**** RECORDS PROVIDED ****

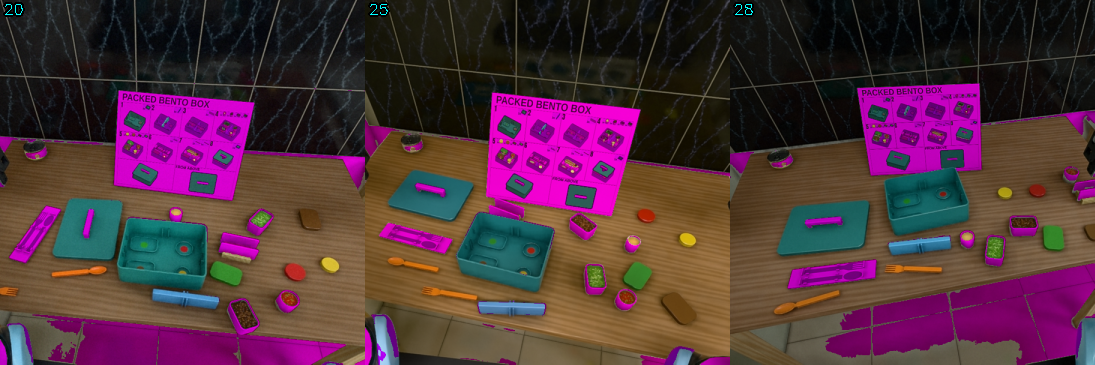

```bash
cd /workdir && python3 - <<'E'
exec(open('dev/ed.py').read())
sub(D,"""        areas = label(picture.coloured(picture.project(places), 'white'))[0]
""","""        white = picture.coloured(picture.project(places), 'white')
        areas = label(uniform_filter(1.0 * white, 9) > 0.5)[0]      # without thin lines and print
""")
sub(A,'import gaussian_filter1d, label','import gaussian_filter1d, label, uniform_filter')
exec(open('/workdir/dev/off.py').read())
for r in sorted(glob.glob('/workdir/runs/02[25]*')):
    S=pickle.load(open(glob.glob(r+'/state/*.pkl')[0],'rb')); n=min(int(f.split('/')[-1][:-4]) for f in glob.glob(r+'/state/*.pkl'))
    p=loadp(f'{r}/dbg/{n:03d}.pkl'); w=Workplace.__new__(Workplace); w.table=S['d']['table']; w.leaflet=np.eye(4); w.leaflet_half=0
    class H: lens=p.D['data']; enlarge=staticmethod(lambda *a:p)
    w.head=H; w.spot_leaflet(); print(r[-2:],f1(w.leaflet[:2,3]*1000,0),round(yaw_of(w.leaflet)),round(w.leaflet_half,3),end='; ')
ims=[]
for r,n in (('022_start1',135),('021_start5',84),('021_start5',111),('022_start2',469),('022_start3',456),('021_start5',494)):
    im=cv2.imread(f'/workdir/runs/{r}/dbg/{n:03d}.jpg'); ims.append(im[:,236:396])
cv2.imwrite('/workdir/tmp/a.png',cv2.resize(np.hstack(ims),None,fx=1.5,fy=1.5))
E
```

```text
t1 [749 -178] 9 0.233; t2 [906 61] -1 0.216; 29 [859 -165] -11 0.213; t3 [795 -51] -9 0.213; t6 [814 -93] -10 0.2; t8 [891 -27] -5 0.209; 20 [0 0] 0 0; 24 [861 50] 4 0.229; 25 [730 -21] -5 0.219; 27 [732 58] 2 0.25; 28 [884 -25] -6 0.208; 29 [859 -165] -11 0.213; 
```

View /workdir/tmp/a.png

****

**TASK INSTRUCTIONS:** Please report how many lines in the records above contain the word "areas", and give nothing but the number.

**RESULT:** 2